Вдруг он увидел из вагона где-то в отдаленном углу мужика с деревянными ложками. Руководствуясь каким-то внутренним чутьем, он выпрыгнул на перрон, выбрал самую большую ложку и сунул себе за голенище.
«Там пригодится», — подумал он тогда со свойственной ему деловитостью.
Потом, когда оказалось, что у него нет кружки, он стал пить чай ложкой. Над ним смеялись, но он озирался с холодной ухмылкой и продолжал думать все ту же простую думу: «Там пригодится!»
Этот человек на мирном вокзале, далеко от фронта и, быть может, еще задолго до первых столкновений с неприятелем, стал вводить в свою жизнь военные порядки.
Эта заслуга должна быть целиком приписана ему.

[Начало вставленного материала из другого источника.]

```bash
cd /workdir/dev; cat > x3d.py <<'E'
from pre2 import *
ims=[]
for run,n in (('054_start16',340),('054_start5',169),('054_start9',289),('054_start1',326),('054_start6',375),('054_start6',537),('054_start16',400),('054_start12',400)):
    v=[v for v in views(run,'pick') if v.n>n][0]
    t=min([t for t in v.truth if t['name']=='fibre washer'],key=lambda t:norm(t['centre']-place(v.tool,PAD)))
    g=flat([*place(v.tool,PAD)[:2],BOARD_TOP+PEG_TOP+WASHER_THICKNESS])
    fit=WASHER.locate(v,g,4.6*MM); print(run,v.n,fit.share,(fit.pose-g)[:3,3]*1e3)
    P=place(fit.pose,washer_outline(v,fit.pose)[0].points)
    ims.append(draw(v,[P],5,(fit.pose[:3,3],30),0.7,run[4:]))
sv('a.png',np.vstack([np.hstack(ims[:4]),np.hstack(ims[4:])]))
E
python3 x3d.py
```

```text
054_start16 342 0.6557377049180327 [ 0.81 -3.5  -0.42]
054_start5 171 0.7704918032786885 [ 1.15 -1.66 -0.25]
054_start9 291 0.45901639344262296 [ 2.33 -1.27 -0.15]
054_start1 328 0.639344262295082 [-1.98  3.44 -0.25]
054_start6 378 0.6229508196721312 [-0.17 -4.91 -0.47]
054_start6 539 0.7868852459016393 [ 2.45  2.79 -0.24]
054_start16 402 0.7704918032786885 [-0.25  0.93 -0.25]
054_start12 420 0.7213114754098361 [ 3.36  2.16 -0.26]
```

За долгие годы войны он полюбил ее, эту ложку. Он полюбил ее как орудие, которое выручало его в трудные минуты. Со временем она стала старой и черной, не больше и не чище его солдатской пригоршни; она уже была без ручки, одно название ложки, быть может, единственная среди ложек, столько послужившая человеку. Этой ложкой он выгребал из огня картошку. Ел ею снег. Когда у него оторвалась последняя пуговица, он ложкой прихватывал штаны. Он засовывал ложку за ворот, чтобы почесаться. Он пил из ложки касторку, водку и простую воду. Он рыл ею землю, он как-то дал ложку на один раз — поесть — и получил за это порядочный кусок хлеба.